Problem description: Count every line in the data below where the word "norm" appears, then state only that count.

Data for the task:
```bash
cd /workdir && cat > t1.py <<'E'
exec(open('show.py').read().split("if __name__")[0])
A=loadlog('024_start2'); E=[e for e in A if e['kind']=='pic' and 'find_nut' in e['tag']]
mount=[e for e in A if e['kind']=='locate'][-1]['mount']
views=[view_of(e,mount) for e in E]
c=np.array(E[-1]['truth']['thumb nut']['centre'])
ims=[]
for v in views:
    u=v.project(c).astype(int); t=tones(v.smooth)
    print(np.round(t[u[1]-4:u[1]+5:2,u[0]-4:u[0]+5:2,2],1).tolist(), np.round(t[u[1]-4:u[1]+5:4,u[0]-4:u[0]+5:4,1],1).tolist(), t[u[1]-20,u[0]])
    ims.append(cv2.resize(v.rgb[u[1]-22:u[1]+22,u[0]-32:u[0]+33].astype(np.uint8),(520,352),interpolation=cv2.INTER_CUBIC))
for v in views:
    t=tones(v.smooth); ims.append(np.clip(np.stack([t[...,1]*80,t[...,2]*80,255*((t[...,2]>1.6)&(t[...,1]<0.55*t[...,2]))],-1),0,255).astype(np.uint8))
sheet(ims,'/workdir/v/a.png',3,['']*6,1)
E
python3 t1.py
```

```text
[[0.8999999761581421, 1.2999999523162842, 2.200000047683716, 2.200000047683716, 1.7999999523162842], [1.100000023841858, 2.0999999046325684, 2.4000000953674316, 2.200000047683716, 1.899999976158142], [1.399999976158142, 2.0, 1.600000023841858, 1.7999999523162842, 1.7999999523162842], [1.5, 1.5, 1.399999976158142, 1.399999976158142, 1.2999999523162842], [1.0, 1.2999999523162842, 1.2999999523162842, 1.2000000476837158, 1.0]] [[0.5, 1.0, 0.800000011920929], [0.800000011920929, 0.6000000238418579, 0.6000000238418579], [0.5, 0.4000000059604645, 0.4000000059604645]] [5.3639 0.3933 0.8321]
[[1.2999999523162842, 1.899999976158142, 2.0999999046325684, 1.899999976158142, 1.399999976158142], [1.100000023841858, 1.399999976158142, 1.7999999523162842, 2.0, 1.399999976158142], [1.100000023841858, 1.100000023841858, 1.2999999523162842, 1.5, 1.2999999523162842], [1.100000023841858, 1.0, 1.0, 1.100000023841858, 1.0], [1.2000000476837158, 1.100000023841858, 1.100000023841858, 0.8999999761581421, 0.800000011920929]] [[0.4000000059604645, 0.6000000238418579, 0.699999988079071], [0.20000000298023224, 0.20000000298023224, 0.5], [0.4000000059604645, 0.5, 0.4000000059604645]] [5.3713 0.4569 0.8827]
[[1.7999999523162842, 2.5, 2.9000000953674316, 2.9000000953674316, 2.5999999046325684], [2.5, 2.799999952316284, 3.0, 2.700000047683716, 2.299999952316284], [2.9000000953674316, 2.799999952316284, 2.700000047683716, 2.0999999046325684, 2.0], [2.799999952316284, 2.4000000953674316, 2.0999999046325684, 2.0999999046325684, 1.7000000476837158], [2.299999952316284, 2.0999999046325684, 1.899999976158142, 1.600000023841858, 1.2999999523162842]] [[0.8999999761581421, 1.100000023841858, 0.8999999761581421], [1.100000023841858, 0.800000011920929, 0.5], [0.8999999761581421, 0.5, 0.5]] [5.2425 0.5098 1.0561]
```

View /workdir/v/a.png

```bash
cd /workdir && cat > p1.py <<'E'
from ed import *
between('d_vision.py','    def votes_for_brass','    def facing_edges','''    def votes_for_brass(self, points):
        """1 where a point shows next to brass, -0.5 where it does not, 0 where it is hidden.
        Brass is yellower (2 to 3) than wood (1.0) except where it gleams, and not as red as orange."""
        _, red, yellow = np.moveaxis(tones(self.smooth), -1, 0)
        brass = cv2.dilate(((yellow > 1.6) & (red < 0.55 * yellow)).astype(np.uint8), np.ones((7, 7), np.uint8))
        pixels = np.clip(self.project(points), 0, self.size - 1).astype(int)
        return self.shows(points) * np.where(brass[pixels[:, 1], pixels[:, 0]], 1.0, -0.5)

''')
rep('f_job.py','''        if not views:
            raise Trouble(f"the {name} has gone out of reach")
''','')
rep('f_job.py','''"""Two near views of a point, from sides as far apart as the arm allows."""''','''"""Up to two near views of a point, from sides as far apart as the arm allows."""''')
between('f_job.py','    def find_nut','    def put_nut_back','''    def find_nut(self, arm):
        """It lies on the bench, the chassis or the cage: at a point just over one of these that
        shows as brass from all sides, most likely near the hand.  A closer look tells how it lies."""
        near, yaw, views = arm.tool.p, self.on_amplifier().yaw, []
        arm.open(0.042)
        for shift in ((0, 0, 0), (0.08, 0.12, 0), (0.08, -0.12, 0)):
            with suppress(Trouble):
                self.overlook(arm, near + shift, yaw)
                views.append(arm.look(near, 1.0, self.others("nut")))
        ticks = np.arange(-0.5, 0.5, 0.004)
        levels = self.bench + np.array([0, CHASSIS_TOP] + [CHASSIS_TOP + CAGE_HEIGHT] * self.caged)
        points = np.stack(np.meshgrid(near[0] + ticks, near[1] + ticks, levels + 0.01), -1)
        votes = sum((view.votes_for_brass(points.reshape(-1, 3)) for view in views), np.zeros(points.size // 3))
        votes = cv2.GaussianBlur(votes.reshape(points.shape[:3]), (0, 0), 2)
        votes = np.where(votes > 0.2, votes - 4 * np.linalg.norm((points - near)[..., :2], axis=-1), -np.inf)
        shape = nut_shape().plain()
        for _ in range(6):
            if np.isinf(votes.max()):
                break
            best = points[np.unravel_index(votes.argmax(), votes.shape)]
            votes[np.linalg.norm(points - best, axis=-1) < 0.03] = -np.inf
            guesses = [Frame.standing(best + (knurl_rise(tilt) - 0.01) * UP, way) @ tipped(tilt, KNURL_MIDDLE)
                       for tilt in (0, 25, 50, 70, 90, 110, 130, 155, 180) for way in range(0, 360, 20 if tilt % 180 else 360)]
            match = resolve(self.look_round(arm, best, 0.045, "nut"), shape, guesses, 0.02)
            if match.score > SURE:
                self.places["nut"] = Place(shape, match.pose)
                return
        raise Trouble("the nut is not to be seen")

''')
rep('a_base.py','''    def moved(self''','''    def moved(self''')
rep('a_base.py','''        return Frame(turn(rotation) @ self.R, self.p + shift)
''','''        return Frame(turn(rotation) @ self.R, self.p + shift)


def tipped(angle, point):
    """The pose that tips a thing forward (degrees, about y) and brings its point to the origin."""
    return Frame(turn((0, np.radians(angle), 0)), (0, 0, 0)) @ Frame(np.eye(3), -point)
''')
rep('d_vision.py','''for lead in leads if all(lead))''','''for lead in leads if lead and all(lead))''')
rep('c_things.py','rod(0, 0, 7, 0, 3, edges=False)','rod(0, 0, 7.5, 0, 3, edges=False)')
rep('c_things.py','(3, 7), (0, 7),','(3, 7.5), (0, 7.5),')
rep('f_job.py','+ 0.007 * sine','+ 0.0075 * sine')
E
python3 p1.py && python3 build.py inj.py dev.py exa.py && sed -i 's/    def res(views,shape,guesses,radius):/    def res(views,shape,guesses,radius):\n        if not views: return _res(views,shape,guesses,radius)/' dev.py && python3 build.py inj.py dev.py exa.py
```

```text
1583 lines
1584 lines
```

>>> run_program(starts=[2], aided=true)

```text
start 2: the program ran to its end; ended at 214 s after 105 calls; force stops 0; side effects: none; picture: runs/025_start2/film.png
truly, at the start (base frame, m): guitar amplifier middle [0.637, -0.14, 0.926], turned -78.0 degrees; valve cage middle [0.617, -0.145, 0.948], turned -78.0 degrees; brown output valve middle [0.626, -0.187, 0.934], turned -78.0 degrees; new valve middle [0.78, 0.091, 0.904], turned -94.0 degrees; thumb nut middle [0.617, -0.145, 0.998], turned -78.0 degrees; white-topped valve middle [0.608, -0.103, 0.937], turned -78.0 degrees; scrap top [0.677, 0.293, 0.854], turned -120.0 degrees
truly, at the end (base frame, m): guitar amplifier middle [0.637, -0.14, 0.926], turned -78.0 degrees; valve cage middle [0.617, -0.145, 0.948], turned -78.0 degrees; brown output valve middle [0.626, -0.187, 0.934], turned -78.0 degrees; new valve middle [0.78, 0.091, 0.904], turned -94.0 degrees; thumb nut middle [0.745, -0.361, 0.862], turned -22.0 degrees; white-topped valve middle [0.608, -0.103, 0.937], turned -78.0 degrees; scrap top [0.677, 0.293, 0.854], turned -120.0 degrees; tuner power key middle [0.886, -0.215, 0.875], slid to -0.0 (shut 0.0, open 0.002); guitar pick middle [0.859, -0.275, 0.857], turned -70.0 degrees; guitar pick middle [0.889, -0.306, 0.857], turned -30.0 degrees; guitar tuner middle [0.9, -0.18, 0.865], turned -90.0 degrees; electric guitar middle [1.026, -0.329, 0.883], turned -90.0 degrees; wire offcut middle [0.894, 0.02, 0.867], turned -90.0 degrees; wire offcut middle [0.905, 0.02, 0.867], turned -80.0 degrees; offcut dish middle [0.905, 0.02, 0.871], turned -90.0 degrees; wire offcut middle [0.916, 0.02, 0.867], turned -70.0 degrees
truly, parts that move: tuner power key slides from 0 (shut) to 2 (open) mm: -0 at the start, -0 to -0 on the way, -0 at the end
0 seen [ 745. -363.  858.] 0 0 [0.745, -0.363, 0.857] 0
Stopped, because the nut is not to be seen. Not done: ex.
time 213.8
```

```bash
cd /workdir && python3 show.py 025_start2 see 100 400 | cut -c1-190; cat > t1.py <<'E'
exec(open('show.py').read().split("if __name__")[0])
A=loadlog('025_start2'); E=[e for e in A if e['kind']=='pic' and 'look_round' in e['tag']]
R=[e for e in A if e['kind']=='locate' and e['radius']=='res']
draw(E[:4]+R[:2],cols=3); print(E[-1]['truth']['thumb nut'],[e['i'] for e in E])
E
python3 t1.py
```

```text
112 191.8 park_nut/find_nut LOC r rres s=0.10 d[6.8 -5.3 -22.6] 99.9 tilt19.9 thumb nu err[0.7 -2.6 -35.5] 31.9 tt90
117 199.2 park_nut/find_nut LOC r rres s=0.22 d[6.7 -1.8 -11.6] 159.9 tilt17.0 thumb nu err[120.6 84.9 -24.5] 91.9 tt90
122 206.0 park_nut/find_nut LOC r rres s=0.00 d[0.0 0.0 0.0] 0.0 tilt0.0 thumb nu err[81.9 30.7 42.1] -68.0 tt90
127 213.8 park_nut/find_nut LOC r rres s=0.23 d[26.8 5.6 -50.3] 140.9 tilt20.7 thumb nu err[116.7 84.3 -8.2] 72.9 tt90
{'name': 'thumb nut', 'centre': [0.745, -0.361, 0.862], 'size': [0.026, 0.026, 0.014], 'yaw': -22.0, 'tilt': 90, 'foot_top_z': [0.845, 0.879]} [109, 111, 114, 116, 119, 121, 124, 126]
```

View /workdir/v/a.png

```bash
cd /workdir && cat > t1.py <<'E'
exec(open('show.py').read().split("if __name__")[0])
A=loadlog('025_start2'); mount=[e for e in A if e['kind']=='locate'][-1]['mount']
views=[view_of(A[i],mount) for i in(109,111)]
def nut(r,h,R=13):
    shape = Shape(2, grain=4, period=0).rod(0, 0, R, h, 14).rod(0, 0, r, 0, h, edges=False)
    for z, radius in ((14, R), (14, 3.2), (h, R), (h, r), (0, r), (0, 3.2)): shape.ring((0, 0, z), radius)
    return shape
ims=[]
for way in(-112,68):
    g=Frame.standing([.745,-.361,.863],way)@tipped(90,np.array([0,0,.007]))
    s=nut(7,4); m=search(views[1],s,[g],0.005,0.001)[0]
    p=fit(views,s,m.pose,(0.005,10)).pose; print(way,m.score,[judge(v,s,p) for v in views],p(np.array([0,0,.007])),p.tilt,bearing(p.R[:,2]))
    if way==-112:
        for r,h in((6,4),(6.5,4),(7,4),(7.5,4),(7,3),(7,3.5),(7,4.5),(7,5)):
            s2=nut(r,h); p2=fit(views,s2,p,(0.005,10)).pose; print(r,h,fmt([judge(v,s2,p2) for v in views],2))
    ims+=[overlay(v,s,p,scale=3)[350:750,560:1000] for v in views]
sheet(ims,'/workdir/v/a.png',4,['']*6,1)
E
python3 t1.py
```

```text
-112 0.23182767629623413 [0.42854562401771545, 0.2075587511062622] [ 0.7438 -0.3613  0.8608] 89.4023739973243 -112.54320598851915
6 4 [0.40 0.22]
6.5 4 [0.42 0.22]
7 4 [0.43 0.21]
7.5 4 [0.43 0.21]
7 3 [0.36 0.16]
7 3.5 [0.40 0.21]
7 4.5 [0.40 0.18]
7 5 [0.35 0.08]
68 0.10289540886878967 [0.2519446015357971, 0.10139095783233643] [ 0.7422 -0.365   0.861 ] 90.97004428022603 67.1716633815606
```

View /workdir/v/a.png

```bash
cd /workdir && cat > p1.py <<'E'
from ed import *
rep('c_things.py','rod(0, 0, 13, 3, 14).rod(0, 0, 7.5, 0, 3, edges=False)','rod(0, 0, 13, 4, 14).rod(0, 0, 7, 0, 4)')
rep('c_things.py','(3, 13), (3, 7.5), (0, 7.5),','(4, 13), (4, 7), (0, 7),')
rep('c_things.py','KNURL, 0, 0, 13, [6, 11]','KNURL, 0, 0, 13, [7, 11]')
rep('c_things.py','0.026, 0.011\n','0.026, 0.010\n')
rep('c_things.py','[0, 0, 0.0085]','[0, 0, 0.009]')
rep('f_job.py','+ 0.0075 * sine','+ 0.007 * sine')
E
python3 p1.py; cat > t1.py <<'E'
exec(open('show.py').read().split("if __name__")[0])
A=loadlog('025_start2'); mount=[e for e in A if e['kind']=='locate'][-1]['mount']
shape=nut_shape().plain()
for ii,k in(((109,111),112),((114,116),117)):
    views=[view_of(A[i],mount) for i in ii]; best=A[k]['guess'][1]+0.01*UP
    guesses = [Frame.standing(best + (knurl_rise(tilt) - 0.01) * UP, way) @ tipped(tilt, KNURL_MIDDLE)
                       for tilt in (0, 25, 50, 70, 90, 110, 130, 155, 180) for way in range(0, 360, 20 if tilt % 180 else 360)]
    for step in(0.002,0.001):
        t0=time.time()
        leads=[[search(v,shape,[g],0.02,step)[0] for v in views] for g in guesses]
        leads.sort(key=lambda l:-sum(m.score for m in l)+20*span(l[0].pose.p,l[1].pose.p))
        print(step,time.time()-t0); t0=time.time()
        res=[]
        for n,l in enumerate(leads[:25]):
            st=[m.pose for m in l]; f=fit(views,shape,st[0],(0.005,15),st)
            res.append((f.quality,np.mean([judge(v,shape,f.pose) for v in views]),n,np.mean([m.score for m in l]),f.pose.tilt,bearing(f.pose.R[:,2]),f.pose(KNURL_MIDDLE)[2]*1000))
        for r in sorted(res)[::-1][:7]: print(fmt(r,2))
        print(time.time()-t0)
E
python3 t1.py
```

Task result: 2